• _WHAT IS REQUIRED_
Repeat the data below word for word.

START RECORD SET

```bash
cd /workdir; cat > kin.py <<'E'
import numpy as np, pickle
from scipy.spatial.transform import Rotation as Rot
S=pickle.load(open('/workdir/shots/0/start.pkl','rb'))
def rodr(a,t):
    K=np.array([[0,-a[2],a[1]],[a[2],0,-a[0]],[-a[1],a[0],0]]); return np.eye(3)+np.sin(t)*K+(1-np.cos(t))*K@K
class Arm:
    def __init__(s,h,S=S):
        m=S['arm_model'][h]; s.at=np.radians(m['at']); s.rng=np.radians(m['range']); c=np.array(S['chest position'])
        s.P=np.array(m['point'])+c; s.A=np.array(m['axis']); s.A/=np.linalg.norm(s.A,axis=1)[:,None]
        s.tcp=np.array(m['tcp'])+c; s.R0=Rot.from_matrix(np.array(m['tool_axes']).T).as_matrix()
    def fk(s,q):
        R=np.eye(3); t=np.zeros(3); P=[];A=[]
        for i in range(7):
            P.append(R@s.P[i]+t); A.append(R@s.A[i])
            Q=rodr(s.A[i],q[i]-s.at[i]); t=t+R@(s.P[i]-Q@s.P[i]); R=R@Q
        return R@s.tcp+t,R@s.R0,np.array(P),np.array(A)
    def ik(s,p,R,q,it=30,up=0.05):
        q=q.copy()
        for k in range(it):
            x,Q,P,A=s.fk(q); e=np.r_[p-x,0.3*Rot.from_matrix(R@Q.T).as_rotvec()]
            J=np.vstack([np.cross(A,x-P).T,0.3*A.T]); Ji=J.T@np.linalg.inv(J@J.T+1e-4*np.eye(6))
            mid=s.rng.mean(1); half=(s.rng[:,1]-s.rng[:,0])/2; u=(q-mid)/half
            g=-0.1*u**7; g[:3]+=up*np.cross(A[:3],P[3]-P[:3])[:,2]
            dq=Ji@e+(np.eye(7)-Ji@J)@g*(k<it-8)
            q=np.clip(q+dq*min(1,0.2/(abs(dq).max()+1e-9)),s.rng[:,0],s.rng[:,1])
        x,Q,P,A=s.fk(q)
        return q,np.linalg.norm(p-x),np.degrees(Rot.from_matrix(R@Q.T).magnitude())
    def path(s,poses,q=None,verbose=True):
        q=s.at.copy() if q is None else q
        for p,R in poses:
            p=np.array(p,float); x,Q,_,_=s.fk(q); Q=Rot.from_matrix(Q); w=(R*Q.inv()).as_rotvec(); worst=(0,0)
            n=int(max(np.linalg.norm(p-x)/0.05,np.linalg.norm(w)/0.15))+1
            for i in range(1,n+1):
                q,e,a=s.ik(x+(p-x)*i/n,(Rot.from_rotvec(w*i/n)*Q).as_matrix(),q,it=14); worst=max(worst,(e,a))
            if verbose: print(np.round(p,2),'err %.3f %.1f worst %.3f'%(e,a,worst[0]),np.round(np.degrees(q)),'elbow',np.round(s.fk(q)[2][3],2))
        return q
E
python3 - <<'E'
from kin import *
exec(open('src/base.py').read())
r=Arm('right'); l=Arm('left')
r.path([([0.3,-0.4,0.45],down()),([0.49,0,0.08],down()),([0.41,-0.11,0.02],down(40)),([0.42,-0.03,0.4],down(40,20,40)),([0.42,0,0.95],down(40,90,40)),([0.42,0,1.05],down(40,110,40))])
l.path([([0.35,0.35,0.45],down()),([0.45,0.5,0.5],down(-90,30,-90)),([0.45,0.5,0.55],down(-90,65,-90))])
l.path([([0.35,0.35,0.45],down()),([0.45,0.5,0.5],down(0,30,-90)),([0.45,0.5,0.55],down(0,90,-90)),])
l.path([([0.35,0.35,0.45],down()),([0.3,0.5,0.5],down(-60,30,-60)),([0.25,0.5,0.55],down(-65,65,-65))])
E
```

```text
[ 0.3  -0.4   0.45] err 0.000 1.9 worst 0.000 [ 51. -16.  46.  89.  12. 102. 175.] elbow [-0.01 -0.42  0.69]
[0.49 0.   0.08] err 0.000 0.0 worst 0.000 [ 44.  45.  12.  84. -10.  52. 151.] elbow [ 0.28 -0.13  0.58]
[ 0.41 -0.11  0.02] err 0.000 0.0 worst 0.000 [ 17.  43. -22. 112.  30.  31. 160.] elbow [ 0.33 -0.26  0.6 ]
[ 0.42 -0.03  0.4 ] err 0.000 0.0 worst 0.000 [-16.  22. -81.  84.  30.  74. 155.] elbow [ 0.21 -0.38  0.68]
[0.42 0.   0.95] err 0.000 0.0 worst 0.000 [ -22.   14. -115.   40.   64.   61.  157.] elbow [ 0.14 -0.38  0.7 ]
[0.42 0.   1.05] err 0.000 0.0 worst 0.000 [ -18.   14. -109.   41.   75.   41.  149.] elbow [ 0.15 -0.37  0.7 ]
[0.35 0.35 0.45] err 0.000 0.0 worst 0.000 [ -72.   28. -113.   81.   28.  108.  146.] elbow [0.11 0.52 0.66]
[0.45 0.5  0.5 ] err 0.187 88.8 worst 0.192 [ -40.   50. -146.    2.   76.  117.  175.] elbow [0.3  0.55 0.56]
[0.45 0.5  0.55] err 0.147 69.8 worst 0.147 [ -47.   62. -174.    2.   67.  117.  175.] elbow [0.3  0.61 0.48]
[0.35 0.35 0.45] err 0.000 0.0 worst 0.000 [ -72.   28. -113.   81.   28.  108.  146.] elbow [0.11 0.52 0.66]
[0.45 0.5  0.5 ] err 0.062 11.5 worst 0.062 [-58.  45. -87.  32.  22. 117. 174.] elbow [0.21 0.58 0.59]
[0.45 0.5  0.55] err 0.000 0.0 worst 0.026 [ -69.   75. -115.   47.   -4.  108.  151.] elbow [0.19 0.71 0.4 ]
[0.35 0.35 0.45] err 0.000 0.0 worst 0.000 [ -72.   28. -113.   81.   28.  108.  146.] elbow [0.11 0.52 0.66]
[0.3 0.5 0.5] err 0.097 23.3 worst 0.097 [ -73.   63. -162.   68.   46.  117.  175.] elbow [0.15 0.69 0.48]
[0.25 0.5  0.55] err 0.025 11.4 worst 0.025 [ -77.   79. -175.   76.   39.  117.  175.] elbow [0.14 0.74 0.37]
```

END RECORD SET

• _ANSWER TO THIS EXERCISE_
```bash
cd /workdir; cat > kin.py <<'E'
import numpy as np, pickle
from scipy.spatial.transform import Rotation as Rot
S=pickle.load(open('/workdir/shots/0/start.pkl','rb'))
def rodr(a,t):
    K=np.array([[0,-a[2],a[1]],[a[2],0,-a[0]],[-a[1],a[0],0]]); return np.eye(3)+np.sin(t)*K+(1-np.cos(t))*K@K
class Arm:
    def __init__(s,h,S=S):
        m=S['arm_model'][h]; s.at=np.radians(m['at']); s.rng=np.radians(m['range']); c=np.array(S['chest position'])
        s.P=np.array(m['point'])+c; s.A=np.array(m['axis']); s.A/=np.linalg.norm(s.A,axis=1)[:,None]
        s.tcp=np.array(m['tcp'])+c; s.R0=Rot.from_matrix(np.array(m['tool_axes']).T).as_matrix()
    def fk(s,q):
        R=np.eye(3); t=np.zeros(3); P=[];A=[]
        for i in range(7):
            P.append(R@s.P[i]+t); A.append(R@s.A[i])
            Q=rodr(s.A[i],q[i]-s.at[i]); t=t+R@(s.P[i]-Q@s.P[i]); R=R@Q
        return R@s.tcp+t,R@s.R0,np.array(P),np.array(A)
    def ik(s,p,R,q,it=30,up=0.05):
        q=q.copy()
        for k in range(it):
            x,Q,P,A=s.fk(q); e=np.r_[p-x,0.3*Rot.from_matrix(R@Q.T).as_rotvec()]
            J=np.vstack([np.cross(A,x-P).T,0.3*A.T]); Ji=J.T@np.linalg.inv(J@J.T+1e-4*np.eye(6))
            mid=s.rng.mean(1); half=(s.rng[:,1]-s.rng[:,0])/2; u=(q-mid)/half
            g=-0.1*u**7; g[:3]+=up*np.cross(A[:3],P[3]-P[:3])[:,2]
            dq=Ji@e+(np.eye(7)-Ji@J)@g*(k<it-8)
            q=np.clip(q+dq*min(1,0.2/(abs(dq).max()+1e-9)),s.rng[:,0],s.rng[:,1])
        x,Q,P,A=s.fk(q)
        return q,np.linalg.norm(p-x),np.degrees(Rot.from_matrix(R@Q.T).magnitude())
    def path(s,poses,q=None,verbose=True):
        q=s.at.copy() if q is None else q
        for p,R in poses:
            p=np.array(p,float); x,Q,_,_=s.fk(q); Q=Rot.from_matrix(Q); w=(R*Q.inv()).as_rotvec(); worst=(0,0)
            n=int(max(np.linalg.norm(p-x)/0.05,np.linalg.norm(w)/0.15))+1
            for i in range(1,n+1):
                q,e,a=s.ik(x+(p-x)*i/n,(Rot.from_rotvec(w*i/n)*Q).as_matrix(),q,it=14); worst=max(worst,(e,a))
            if verbose: print(np.round(p,2),'err %.3f %.1f worst %.3f'%(e,a,worst[0]),np.round(np.degrees(q)),'elbow',np.round(s.fk(q)[2][3],2))
        return q
E
python3 - <<'E'
from kin import *
exec(open('src/base.py').read())
r=Arm('right'); l=Arm('left')
r.path([([0.3,-0.4,0.45],down()),([0.49,0,0.08],down()),([0.41,-0.11,0.02],down(40)),([0.42,-0.03,0.4],down(40,20,40)),([0.42,0,0.95],down(40,90,40)),([0.42,0,1.05],down(40,110,40))])
l.path([([0.35,0.35,0.45],down()),([0.45,0.5,0.5],down(-90,30,-90)),([0.45,0.5,0.55],down(-90,65,-90))])
l.path([([0.35,0.35,0.45],down()),([0.45,0.5,0.5],down(0,30,-90)),([0.45,0.5,0.55],down(0,90,-90)),])
l.path([([0.35,0.35,0.45],down()),([0.3,0.5,0.5],down(-60,30,-60)),([0.25,0.5,0.55],down(-65,65,-65))])
E
```

```text
[ 0.3  -0.4   0.45] err 0.000 1.9 worst 0.000 [ 51. -16.  46.  89.  12. 102. 175.] elbow [-0.01 -0.42  0.69]
[0.49 0.   0.08] err 0.000 0.0 worst 0.000 [ 44.  45.  12.  84. -10.  52. 151.] elbow [ 0.28 -0.13  0.58]
[ 0.41 -0.11  0.02] err 0.000 0.0 worst 0.000 [ 17.  43. -22. 112.  30.  31. 160.] elbow [ 0.33 -0.26  0.6 ]
[ 0.42 -0.03  0.4 ] err 0.000 0.0 worst 0.000 [-16.  22. -81.  84.  30.  74. 155.] elbow [ 0.21 -0.38  0.68]
[0.42 0.   0.95] err 0.000 0.0 worst 0.000 [ -22.   14. -115.   40.   64.   61.  157.] elbow [ 0.14 -0.38  0.7 ]
[0.42 0.   1.05] err 0.000 0.0 worst 0.000 [ -18.   14. -109.   41.   75.   41.  149.] elbow [ 0.15 -0.37  0.7 ]
[0.35 0.35 0.45] err 0.000 0.0 worst 0.000 [ -72.   28. -113.   81.   28.  108.  146.] elbow [0.11 0.52 0.66]
[0.45 0.5  0.5 ] err 0.187 88.8 worst 0.192 [ -40.   50. -146.    2.   76.  117.  175.] elbow [0.3  0.55 0.56]
[0.45 0.5  0.55] err 0.147 69.8 worst 0.147 [ -47.   62. -174.    2.   67.  117.  175.] elbow [0.3  0.61 0.48]
[0.35 0.35 0.45] err 0.000 0.0 worst 0.000 [ -72.   28. -113.   81.   28.  108.  146.] elbow [0.11 0.52 0.66]
[0.45 0.5  0.5 ] err 0.062 11.5 worst 0.062 [-58.  45. -87.  32.  22. 117. 174.] elbow [0.21 0.58 0.59]
[0.45 0.5  0.55] err 0.000 0.0 worst 0.026 [ -69.   75. -115.   47.   -4.  108.  151.] elbow [0.19 0.71 0.4 ]
[0.35 0.35 0.45] err 0.000 0.0 worst 0.000 [ -72.   28. -113.   81.   28.  108.  146.] elbow [0.11 0.52 0.66]
[0.3 0.5 0.5] err 0.097 23.3 worst 0.097 [ -73.   63. -162.   68.   46.  117.  175.] elbow [0.15 0.69 0.48]
[0.25 0.5  0.55] err 0.025 11.4 worst 0.025 [ -77.   79. -175.   76.   39.  117.  175.] elbow [0.14 0.74 0.37]
```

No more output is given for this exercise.